SP : Mon premier chien, à 21ans, en1995, c’était un doberman, Quincy, parce que tous les ans se déroulait la nationale d’élevage à côté de chez moi pendant 2 jours. Il y avait au moins 500 chiens, tous des Doberman, et c’est vrai qu’à l’époque, un doberman « ça en jetait », donc il était naturel que mon premier chien soit un doberman.
BAG : Rien à voir avec Zeus et Apollon de Higgins dans la série Magnum !!! Je ne suis même pas sûr que les jeunes sachent de quoi on parle (lol) .
SP : (rire) Non rien à voir, mais en tout cas je dois dire que ma vie autour des animaux n’est faite que de rencontres, et souvent de magnifiques rencontres. La mode à l’époque pour ces chiens était d’avoir les oreilles coupées, mais celles de mon chien ne tenaient pas. Je décide de reprendre contact avec l’éleveuse qui m’envoie voir la personne qui s’en était occupé et il s’avère que ce monsieur était aussi dresseur, ancien HA (homme d’attaque) de haut niveau (final en Ring pour les connaisseurs). Il me propose une séance pour tester mon chien au mordant, voilà comment j’ai été piqué à ce nouveau sport. Malheureusement il était trop loin, à 1H30 de chez moi. J’ai donc cherché et rencontré des gens qui font partie d’un club plus proche de chez moi.

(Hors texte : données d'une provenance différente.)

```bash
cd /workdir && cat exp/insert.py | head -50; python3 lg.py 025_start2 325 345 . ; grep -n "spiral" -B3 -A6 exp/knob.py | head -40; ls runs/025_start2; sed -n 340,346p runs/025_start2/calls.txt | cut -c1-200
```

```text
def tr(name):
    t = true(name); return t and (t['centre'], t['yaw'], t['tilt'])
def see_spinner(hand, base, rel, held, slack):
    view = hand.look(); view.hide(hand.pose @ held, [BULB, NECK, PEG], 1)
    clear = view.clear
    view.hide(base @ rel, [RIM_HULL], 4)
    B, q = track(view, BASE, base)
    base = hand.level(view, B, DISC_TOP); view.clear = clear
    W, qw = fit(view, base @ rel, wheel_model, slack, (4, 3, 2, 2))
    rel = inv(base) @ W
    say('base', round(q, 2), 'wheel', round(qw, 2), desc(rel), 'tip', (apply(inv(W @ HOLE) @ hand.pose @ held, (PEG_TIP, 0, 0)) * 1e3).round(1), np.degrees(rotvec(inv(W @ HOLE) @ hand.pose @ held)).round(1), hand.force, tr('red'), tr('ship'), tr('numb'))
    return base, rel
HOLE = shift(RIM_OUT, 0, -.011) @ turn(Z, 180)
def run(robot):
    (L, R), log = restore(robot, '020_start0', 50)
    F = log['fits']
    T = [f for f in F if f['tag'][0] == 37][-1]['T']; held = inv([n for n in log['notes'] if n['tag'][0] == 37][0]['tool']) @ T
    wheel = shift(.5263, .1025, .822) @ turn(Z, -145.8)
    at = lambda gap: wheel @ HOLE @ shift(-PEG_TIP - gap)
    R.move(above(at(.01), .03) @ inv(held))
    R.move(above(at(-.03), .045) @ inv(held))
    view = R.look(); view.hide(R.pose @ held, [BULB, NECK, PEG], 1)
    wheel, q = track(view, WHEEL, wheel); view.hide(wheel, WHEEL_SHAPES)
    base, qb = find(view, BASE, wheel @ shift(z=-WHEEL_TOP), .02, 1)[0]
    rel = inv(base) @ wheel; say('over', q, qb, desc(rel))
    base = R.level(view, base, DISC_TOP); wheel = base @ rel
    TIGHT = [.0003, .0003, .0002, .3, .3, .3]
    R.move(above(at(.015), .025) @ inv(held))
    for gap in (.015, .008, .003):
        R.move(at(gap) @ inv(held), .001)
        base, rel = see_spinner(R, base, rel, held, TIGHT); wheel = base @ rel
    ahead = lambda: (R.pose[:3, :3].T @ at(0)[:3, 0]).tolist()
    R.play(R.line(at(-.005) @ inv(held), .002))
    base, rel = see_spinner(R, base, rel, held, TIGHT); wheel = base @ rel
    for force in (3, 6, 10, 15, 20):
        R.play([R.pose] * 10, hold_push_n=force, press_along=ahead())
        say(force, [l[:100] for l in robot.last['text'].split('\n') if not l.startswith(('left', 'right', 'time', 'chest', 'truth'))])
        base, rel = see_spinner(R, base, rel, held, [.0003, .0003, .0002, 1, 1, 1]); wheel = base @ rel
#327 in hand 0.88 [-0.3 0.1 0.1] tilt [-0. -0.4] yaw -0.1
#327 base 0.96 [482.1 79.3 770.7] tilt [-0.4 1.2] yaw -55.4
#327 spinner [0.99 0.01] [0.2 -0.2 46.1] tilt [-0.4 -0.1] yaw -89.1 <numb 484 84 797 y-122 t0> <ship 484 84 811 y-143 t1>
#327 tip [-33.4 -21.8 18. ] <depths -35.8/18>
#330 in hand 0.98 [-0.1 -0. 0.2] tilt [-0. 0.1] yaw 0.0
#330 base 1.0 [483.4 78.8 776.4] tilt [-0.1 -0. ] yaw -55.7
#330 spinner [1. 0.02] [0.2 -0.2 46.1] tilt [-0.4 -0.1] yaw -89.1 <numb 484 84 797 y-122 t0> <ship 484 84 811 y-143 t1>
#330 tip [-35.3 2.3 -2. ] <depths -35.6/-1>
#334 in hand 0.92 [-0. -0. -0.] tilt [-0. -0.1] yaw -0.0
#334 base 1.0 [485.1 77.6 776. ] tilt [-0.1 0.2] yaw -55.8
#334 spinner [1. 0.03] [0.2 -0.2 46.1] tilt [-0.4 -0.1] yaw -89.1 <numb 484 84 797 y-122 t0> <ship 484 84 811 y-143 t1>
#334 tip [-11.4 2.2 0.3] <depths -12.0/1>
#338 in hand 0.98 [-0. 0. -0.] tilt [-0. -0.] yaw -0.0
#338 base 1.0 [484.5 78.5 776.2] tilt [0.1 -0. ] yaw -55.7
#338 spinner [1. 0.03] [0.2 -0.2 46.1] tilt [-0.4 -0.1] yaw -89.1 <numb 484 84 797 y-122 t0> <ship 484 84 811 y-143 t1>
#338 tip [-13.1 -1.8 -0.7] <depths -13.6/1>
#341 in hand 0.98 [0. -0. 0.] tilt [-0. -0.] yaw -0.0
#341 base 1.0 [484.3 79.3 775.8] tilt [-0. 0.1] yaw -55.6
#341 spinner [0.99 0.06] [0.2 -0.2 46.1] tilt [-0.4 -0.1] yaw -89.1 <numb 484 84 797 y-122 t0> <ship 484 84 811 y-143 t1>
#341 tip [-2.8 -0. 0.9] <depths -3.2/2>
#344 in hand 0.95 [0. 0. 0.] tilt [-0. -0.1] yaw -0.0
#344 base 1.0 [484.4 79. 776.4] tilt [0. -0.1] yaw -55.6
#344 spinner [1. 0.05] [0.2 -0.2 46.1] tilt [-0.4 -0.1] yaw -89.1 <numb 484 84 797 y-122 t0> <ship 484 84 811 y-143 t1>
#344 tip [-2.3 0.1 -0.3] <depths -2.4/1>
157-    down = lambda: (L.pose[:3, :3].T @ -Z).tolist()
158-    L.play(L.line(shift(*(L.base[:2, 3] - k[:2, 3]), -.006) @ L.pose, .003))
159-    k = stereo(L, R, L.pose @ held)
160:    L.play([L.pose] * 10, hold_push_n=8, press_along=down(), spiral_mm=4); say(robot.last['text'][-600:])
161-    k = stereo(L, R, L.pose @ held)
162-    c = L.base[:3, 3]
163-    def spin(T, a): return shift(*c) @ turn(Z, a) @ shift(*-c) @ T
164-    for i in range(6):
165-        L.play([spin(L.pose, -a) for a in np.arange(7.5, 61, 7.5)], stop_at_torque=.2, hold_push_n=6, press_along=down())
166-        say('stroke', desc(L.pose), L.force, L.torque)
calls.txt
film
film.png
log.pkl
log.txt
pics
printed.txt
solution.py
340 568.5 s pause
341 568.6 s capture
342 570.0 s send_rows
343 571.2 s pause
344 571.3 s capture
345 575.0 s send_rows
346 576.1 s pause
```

A cette époque et dans la région parisienne il y avait beaucoup de clubs de ring mais il n’y avait pas toutes ces règles en place aujourd’hui et qui sont des gardes barrières à tout ce qu’on pouvait faire avec n’importe quel chien…
BAG : En fait tu ne quittes pas vraiment le monde du sport et de la compétition ?
SP : Pas faux, mais avec une grosse différence, c’est aussi un sport d’équipe mais je ne savais pas encore comment communiquer avec mon chien, comment obtenir sa côte part du boulot. Le doberman était moyen dans les résultats de cette discipline, ce sont des chiens qui sont compliqués …et c’est justement ça qui m’a attiré. J’ai vite compris que j’allais devoir rentrer dans la tête de mon compagnon et comprendre ce dont il avait besoin pour lui faire faire ce que je lui demandais. C’est ça construire un chien et le faire progresser dans sa confiance en lui et ses capacités de réaliser des choses qui à première vue n’étaient pas forcément acquises.
BAG : Ce sont tes premières vraies expériences avec les chiens.
SP : Oui et le mot expérience prendra tout son sens dans la suite de mon aventure. En fait comme pour beaucoup de choses que je fais, je vais me lancer à 200%. On est dans une association, un groupe de potes, je commence à mettre la toile (le costume pour moins ressentir les crocs du chien lors des exercices de mordant) pour faire mordre les chiens des potes et je vais rencontrer tout un tas de chiens avec bien sûr chacun sa personnalité et c’est à moi de trouver comment je vais les intéresser pour obtenir des résultats et faire gravir les échelons en compétition. Je vais même sauver une chienne staff de l’euthanasie. Il était impératif qu’elle soit replacée, je te promets, elle m’en aura fait baver celle-là, mais à la fin on se comprenait.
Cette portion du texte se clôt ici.